In both the HIV vs. HIV+PSU and WT+PSU vs. HIV+PSU comparisons, Tnnc1, Tnnt2, and Actc1 were found to be majorly involved in the calcium signaling and dilated cardiomyopathy (DCM) signaling pathways. The Tnnc1 and Tnnt2 genes are part of the troponin complex found on thin filaments of striated muscle [
42]. These genes were found to be downregulated in the HIV+PSU group in both comparisons (
Table S2). Troponin activates and regulates muscle contraction by transmitting information through structural changes in the filaments [
43]. The Actc1 gene belongs to the actin family and is responsible for various cell functions, including cell motility and transcription regulation [
44]. In our study, Actc1 was found to be downregulated in the HIV+PSU group. A published study showed that Actc1 is crucial to brain tumor cell survival. Actc1 is highly expressed in sonic hedgehog (SHH) medulloblastoma, a malignant brain tumor, and promotes cell migration and formation and leads to apoptosis resistance [
45]. Altogether, the downregulation of the Tnnc1, Tnnt2, and Actc1 potentially suggests dysregulation in the calcium signaling pathway. This pathway significantly contributes to synaptic activity and neurotransmission [
46]. Any dysregulation of the calcium signaling pathway has been linked to the development of brain-associated disorders, such as Alzheimer’s disease and schizophrenia [
46]. HIV proteins have also been shown to cause calcium dysregulation in infected neurons, which can induce neuronal death or loss of function [
47]. Thus, HIV-seropositive individuals that are chronic substance abusers may experience significantly more brain damage despite receiving modern cARTs.

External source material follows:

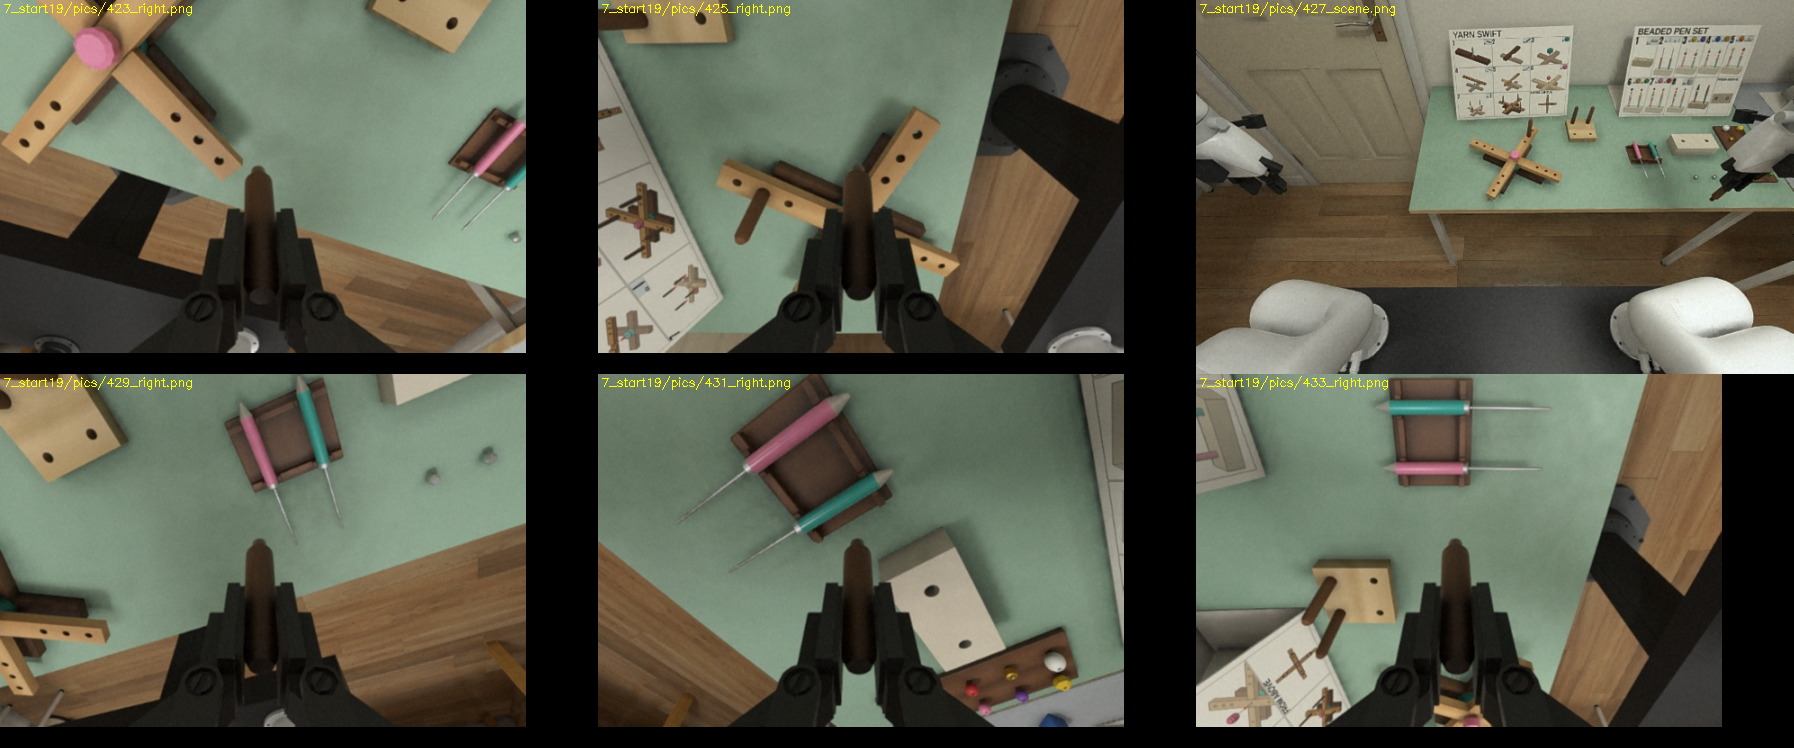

Furthermore, alterations in the troponin genes, Tnnc1 and Tnnt2, and Actc1 can cause dysregulation in the DCM pathway. DCM is a condition that decreases the heart’s ability to pump blood to the rest of the body. This can lead to heart failure, which reduces oxygen levels in the brain, leading to neurological-associated symptoms like dizziness and nausea. Heart failure has also been shown to affect the brain structure acutely [
48]. Drugs of abuse, like psychostimulants (e.g., METH) and opioids (e.g., oxy), have been associated with left-ventricular systolic desynchrony (LVSD), a relevant prognostic marker for identifying DCM in patients [
49,
50]. The increase in METH use has specifically led to increased methamphetamine-associated cardiomyopathy. Individuals with methamphetamine-associated cardiomyopathy experience more severe symptoms than non-METH users with DCM [
51]. This implies that polysubstance use can increase the risk of developing and experiencing severe DCM. Importantly, the development of DCM is also highly correlated with HIV infection. HIV-associated cardiomyopathy is a growing problem in countries without cART readily available for HIV-seropositive patients [
52,
53]. Consequently, HIV-seropositive patients who are polysubstance users are prone to experiencing a severe form of DCM with less effective treatments. The downregulation of Tnnc1, Tnnt2, and Actc1 potentially provides insights into the underlying mechanisms of HIV that PSU affects.
In summary, this study for the first time elucidates the effect of chronic HIV infection along with combined use of METH and oxy affects in a model of HAND. The novel gene signatures including biological processes and molecular functions associated could further be developed to inform therapeutic treatments and in mitigating CNS dysfunction in these individuals.